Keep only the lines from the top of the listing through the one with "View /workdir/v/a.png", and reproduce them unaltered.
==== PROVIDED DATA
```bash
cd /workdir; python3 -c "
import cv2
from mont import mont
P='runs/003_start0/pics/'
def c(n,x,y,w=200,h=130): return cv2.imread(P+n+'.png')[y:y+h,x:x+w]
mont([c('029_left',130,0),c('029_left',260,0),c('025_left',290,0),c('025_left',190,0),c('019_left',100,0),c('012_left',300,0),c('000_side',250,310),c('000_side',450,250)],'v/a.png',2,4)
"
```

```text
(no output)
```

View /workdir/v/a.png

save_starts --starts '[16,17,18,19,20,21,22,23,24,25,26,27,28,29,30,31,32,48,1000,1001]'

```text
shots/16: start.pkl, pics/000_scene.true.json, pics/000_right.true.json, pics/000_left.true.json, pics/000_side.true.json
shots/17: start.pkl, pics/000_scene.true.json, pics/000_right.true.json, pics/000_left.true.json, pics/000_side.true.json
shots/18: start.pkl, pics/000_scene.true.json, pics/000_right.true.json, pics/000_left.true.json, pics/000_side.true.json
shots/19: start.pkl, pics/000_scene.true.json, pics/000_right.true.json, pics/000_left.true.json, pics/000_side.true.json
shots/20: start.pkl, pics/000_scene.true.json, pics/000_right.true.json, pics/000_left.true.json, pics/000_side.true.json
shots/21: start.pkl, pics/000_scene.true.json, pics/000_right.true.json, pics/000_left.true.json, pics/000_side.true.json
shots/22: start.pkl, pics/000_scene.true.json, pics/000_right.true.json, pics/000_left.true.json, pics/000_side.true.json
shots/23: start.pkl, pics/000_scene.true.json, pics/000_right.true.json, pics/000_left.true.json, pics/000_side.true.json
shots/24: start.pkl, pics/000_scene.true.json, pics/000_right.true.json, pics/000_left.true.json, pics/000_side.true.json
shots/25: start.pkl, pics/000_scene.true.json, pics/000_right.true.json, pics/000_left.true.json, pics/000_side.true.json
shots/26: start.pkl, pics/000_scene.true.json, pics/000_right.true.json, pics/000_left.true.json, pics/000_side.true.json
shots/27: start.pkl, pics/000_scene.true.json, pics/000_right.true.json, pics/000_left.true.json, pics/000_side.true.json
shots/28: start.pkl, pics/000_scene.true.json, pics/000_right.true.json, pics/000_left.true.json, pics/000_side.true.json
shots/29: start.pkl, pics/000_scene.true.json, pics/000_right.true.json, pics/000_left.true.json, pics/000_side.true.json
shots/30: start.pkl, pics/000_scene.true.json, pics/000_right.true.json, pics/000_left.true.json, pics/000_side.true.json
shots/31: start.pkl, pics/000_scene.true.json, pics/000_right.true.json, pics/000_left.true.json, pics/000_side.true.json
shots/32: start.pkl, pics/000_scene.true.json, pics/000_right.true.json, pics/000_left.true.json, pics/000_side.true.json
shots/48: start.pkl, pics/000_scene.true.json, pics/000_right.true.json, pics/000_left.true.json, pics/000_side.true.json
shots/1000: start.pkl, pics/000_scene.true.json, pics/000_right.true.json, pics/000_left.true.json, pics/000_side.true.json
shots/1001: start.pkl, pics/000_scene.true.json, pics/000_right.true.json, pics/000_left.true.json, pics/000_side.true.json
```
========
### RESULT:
```bash
cd /workdir; python3 -c "
import cv2
from mont import mont
P='runs/003_start0/pics/'
def c(n,x,y,w=200,h=130): return cv2.imread(P+n+'.png')[y:y+h,x:x+w]
mont([c('029_left',130,0),c('029_left',260,0),c('025_left',290,0),c('025_left',190,0),c('019_left',100,0),c('012_left',300,0),c('000_side',250,310),c('000_side',450,250)],'v/a.png',2,4)
"
```

```text
(no output)
```

View /workdir/v/a.png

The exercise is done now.